Selecting the right Snowflake warehouse size is an ongoing process. There are three key factors to consider:
- Query Complexity & Data Volume
- Workload Concurrency
- Data Latency SLAs and Business Requirements
Dig in to each to build a consistent, data-driven sizing strategy.
Factor 1: Query Complexity and Data Volume
Workloads vary dramatically in compute intensity. Complex analytical queries with multiple joins or large aggregations on hundreds of gigabytes require more warehouse resources. Simpler BI reporting and low-volume scans perform efficiently even on XS or S sizes.
- ETL Jobs: Batch ETL often benefits from sizing up to M, L, or XL, especially with large datasets or transformation steps that risk disk spill.
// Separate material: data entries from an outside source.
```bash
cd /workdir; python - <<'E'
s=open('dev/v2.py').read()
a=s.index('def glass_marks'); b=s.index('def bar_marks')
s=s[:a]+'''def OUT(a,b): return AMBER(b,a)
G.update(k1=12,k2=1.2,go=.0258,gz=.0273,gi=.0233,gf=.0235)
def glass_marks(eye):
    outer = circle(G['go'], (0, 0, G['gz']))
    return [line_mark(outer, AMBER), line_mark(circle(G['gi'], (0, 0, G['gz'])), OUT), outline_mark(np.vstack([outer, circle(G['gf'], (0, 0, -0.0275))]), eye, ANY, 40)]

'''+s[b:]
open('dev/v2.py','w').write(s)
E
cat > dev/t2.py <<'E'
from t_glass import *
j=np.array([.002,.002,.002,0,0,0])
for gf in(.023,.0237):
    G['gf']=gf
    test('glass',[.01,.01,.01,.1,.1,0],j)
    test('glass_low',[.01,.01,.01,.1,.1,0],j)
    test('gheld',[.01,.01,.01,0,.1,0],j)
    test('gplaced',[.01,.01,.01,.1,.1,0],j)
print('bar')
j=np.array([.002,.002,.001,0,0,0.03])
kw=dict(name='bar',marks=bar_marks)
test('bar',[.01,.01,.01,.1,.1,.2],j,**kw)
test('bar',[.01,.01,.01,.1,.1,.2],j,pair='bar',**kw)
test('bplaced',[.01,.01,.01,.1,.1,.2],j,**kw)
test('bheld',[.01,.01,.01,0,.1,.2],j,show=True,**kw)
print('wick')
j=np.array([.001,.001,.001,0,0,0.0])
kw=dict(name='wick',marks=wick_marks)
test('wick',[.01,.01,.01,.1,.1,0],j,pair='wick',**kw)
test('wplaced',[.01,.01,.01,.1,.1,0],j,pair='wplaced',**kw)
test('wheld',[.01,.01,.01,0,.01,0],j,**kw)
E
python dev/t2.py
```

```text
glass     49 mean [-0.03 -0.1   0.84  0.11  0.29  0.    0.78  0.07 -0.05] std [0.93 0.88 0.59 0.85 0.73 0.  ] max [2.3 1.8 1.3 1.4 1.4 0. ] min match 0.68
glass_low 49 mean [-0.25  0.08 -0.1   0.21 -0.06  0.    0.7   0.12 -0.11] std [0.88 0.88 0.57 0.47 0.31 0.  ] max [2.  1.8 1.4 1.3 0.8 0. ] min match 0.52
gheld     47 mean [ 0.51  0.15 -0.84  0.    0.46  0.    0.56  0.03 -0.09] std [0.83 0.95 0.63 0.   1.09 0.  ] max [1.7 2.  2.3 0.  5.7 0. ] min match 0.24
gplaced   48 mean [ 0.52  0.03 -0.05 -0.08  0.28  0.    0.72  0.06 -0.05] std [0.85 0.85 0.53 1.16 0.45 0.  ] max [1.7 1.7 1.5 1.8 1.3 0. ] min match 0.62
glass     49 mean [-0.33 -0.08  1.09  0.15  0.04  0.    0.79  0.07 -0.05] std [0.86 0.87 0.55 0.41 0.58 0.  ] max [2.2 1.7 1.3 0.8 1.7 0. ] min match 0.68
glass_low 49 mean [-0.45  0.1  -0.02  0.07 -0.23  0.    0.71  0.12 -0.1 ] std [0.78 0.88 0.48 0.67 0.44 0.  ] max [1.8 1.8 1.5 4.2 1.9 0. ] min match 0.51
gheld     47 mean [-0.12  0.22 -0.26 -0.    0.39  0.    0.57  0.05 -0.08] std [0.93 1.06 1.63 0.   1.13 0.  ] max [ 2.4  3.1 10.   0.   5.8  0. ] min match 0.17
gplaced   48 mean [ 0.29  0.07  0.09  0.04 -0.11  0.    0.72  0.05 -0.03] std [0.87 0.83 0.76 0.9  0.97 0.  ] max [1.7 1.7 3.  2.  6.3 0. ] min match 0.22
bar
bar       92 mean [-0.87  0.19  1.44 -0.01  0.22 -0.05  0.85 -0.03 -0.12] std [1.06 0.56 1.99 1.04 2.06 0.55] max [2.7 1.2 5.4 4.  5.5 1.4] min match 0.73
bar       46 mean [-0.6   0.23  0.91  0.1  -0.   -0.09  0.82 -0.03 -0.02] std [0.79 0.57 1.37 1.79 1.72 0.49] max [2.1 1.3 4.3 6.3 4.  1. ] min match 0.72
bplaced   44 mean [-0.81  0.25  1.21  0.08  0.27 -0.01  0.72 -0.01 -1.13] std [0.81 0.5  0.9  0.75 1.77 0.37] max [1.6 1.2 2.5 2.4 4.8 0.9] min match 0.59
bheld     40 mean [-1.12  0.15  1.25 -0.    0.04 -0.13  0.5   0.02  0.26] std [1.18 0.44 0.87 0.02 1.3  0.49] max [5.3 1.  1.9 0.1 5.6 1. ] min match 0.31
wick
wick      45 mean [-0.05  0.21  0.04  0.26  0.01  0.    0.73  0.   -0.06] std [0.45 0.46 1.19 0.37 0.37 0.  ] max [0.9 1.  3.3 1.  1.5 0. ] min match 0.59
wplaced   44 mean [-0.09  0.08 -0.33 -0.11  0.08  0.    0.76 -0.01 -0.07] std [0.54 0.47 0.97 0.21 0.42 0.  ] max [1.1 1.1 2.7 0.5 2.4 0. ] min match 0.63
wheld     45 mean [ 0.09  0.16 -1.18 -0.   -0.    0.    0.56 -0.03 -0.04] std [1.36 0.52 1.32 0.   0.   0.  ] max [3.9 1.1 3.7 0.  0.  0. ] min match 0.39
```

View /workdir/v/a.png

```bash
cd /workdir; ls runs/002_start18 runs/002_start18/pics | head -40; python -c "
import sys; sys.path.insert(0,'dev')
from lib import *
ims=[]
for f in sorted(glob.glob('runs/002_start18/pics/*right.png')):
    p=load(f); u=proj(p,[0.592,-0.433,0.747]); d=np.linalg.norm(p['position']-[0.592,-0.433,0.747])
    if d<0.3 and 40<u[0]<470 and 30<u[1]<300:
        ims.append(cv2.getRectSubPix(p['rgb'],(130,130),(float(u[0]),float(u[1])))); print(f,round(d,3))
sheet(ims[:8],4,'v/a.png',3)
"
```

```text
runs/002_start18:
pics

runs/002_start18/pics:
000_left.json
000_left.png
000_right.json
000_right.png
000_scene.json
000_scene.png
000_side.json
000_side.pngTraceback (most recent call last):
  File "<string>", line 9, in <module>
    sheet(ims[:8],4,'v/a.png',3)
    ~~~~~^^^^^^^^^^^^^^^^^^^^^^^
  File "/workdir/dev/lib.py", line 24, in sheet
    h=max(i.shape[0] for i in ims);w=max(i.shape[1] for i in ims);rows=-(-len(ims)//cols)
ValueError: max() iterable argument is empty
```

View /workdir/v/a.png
- Reporting & Dashboards: Routine BI workloads with low concurrency and light queries frequently run best on XS or S warehouses, minimizing spend.
- Data Science & Ad Hoc Analytics: Unpredictable, heavy workloads may warrant temporary scaling up or use of multi-cluster virtual warehouses for short, intensive bursts.
For more on practical application, see our Snowflake Usage Optimization case studies.
Factor 2: Workload Concurrency and Multi-Cluster Warehouses
Concurrency determines how many queries or jobs are processed in parallel. Insufficient concurrency leads to queuing and missed deadlines.
- Low Concurrency: Single-cluster warehouses are sufficient where parallel queries rarely exceed 8.
- High Concurrency: Dynamic workloads, especially in BI or integrated apps, require multi-cluster warehouses. Snowflake automatically adds compute clusters as needed, maintaining performance during peaks and scaling down when idle—one of the most effective Snowflake performance tuning methods.
- Cost vs. Performance: Multi-cluster warehouses increase cost but can actually lower total spend by eliminating inefficiency from persistent queuing and leveraging Snowflake’s per-second billing.
Factor 3: Data Latency SLAs and Business Requirements
Every business has unique timing needs—for example, daily sales must be closed and reported by 6 AM, or marketing must access live campaign analytics.
- Business SLAs: Define maximum runtime or delivery time for key workflows. Set these SLAs in advance for each major workload.
- Transparent Rationale: Documented SLAs give you a clear reason and justification for warehouse sizing in both technical and financial terms.
Selecting a warehouse size Snowflake can consistently meet SLAs without overspending is the core of right-sizing.